Y a-t-il une sorte de fatalité condamnant la France, de plus en plus endettée, au déclin économique ? La réponse est non. Si tous les pays développés ont vu leur croissance ralentir après 1975, ils n’ont pas connu le même destin que la France, qui a eu ses spécificités et a commis ses propres erreurs. À mes yeux, la plus lourde a été l’incapacité de ses dirigeants à définir une politique économique cohérente. C’est ce que ce livre essaie d’exposer.

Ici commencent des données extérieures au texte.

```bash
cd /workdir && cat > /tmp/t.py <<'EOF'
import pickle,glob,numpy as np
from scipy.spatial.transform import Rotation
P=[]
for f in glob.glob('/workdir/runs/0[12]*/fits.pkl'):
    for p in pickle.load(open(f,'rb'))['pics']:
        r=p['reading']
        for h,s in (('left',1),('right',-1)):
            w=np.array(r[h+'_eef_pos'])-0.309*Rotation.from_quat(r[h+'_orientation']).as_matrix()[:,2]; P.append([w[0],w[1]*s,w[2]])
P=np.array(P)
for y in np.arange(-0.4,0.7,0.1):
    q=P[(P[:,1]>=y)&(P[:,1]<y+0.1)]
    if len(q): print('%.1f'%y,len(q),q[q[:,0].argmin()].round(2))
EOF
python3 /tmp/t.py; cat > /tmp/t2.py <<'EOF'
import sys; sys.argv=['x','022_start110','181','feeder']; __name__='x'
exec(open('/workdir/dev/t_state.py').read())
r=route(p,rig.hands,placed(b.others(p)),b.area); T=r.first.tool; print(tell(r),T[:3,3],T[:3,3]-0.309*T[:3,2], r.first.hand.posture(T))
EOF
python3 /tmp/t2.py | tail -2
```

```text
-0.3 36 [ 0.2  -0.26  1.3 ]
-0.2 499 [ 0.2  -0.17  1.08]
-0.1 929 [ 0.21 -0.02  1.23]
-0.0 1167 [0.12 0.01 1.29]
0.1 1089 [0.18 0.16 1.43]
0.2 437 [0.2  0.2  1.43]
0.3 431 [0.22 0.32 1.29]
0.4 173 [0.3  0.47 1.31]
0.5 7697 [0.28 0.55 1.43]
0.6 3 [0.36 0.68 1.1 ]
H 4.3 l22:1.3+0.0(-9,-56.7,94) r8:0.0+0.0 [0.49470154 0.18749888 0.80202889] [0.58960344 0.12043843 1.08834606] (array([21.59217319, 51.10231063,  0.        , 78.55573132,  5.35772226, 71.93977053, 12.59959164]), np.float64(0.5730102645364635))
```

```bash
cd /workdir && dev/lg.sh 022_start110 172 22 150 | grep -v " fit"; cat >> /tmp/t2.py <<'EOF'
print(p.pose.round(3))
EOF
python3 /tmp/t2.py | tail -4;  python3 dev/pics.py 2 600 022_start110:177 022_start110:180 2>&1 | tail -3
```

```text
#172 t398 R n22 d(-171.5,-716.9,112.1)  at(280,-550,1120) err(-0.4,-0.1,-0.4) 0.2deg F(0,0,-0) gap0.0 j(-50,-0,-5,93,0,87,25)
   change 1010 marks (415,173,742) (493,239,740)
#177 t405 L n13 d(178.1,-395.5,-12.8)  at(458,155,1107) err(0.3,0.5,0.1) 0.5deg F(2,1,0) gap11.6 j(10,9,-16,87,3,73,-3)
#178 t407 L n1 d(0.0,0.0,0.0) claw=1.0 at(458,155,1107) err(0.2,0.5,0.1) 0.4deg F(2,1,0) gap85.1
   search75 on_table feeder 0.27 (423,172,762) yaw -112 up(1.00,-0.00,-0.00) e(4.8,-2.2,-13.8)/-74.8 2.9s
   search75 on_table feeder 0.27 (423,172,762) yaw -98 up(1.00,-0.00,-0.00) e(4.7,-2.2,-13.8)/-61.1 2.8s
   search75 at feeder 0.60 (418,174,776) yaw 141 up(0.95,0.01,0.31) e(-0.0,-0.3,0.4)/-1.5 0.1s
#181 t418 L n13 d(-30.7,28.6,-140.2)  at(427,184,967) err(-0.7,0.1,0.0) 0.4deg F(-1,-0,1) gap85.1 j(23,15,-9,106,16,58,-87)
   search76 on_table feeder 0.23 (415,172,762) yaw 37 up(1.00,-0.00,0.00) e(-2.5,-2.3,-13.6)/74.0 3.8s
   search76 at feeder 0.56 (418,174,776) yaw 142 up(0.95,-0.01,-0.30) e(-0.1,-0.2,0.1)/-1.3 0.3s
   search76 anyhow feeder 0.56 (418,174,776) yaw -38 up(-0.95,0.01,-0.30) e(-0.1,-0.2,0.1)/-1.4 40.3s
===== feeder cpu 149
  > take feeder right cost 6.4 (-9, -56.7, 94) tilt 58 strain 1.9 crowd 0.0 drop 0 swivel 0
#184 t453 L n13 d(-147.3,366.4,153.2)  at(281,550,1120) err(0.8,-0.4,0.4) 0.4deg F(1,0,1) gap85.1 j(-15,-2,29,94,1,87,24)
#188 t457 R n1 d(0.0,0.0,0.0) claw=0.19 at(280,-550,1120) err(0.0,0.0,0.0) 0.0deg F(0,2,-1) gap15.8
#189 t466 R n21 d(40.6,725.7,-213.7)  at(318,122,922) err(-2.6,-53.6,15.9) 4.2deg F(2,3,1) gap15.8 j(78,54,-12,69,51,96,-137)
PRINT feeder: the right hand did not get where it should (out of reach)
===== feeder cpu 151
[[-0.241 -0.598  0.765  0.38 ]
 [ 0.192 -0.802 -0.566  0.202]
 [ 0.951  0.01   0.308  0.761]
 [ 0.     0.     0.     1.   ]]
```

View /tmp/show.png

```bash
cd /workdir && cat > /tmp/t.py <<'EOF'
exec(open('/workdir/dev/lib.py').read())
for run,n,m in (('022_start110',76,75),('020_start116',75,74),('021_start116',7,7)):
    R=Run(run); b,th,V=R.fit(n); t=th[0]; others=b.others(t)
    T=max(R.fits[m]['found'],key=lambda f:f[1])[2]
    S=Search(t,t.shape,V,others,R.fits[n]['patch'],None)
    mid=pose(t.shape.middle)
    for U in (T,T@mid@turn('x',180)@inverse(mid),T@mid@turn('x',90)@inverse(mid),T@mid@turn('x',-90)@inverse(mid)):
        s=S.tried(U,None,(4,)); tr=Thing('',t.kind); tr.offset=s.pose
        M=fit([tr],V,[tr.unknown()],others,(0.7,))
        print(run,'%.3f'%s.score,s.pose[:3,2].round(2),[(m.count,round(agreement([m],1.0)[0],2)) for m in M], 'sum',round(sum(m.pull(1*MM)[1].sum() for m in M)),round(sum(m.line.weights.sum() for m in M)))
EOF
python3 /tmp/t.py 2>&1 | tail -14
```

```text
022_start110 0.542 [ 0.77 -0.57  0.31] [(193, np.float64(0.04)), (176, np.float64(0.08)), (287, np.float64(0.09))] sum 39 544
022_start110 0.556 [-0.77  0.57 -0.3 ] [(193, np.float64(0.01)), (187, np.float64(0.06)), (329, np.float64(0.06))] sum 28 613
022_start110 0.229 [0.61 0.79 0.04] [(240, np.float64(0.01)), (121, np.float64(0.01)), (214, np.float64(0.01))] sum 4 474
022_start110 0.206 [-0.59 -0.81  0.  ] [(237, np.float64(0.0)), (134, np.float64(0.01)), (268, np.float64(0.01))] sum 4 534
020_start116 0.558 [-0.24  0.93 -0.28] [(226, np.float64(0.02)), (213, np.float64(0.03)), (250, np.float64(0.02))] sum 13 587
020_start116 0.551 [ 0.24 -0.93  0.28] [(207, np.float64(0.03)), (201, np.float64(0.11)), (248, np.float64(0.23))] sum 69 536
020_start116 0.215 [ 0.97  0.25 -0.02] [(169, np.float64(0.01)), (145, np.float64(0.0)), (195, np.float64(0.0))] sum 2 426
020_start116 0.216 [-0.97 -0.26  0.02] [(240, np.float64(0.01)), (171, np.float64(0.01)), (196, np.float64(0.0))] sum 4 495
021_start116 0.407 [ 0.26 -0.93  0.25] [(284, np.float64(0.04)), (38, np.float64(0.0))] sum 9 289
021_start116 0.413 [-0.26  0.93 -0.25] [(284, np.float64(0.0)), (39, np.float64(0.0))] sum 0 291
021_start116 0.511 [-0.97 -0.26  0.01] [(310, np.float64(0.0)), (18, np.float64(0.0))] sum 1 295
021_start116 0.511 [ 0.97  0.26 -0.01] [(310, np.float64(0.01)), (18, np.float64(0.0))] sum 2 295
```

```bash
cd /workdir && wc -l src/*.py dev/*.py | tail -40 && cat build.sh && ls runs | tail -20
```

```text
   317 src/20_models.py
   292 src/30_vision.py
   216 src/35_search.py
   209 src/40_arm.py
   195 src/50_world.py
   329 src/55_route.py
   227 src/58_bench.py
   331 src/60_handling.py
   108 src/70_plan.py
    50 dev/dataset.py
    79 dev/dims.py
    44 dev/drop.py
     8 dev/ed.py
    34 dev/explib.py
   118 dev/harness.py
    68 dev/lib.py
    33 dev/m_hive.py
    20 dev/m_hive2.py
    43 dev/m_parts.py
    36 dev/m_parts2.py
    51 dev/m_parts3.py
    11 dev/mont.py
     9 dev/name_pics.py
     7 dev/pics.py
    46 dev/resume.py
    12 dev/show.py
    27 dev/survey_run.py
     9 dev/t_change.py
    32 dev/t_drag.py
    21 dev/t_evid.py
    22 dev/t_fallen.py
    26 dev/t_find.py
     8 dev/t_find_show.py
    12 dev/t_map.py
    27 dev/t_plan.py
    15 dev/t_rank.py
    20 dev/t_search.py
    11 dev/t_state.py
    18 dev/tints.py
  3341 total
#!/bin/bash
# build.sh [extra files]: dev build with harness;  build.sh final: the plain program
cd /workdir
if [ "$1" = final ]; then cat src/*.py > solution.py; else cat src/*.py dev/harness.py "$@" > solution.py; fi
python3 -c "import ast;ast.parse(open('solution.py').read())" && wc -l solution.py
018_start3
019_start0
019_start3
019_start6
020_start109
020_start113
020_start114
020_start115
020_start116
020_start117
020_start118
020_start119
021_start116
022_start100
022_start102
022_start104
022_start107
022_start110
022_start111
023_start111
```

>>>>>>>>>>>>>> A lire également : "Le gâchis français" : pourquoi l’économie ne cesse de se venger sur la France et sa population depuis la récession de 1975

Depuis 1976, l’enjeu des gouvernements a été l’emploi, alors qu’il aurait dû être le pouvoir d’achat, et donc la croissance, qui passe par l’acceptation de mutations économiques et de destructions d’emplois. Selon les économistes, à long terme, celle-ci repose sur une combinaison de progrès technique, d’énergie peu chère et de mobilisation de la population susceptible de travailler, ce que l’on appelle la « population active1 ». Se pose donc la question de l’action publique à court terme capable de conforter la croissance à long terme. Au milieu des années 1970, deux approches sont apparues.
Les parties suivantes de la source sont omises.